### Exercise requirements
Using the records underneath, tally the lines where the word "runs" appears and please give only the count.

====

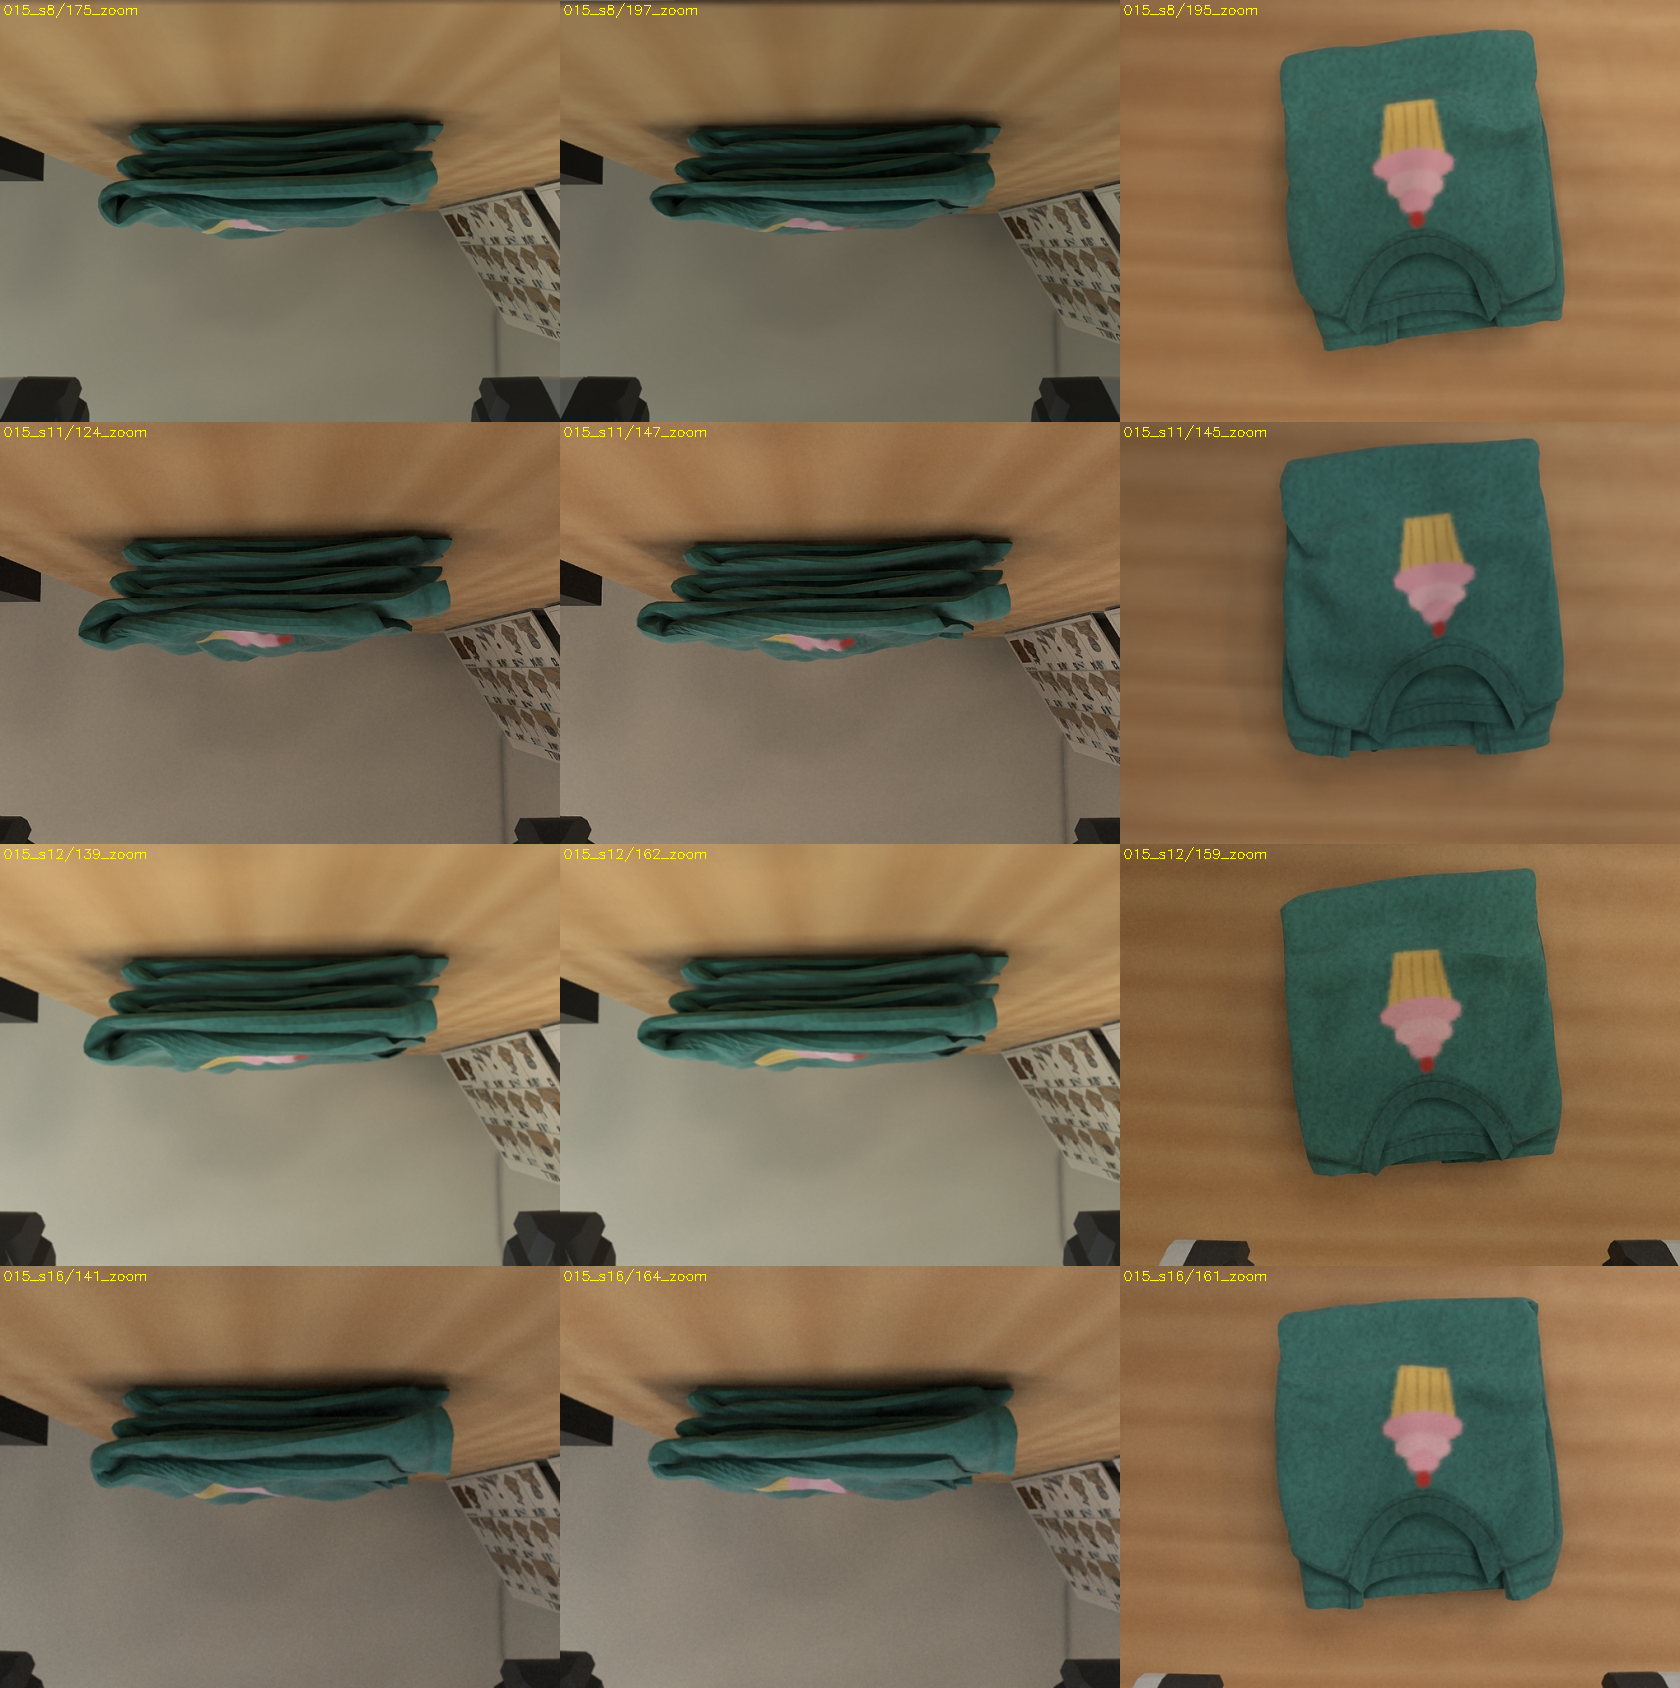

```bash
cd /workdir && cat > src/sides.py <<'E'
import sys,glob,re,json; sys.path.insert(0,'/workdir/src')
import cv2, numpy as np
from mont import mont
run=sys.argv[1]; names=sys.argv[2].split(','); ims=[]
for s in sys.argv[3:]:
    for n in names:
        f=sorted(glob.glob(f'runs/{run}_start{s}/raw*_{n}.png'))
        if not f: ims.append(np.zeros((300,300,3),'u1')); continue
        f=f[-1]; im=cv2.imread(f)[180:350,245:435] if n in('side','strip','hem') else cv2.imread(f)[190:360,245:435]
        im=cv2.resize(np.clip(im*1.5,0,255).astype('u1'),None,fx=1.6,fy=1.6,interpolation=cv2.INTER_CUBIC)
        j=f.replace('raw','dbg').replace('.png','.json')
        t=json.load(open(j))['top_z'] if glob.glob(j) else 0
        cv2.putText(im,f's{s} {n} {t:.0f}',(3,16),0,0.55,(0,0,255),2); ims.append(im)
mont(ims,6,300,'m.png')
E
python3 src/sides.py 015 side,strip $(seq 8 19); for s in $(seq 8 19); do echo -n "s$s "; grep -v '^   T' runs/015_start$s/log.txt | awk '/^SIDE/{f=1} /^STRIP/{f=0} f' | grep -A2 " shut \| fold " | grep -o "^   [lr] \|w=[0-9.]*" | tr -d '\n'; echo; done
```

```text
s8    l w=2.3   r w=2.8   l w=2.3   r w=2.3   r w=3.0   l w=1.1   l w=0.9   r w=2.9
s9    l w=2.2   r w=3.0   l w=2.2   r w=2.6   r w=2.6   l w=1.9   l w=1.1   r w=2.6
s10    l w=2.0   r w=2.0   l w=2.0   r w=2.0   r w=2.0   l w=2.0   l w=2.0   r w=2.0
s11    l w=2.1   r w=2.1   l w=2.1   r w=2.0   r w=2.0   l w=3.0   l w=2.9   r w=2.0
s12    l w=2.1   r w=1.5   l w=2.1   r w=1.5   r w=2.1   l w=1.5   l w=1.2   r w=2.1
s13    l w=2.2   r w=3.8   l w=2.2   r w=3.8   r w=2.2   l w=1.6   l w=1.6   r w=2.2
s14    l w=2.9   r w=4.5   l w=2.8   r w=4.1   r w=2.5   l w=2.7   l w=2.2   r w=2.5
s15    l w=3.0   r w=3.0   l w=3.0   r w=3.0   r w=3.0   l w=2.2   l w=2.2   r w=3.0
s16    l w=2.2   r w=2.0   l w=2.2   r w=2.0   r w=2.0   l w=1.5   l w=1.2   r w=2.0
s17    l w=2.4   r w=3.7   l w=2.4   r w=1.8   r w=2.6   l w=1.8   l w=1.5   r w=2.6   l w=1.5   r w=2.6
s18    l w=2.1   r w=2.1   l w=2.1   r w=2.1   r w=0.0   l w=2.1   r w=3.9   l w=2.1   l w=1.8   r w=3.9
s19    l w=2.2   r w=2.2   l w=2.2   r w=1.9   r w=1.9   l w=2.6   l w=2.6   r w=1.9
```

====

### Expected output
2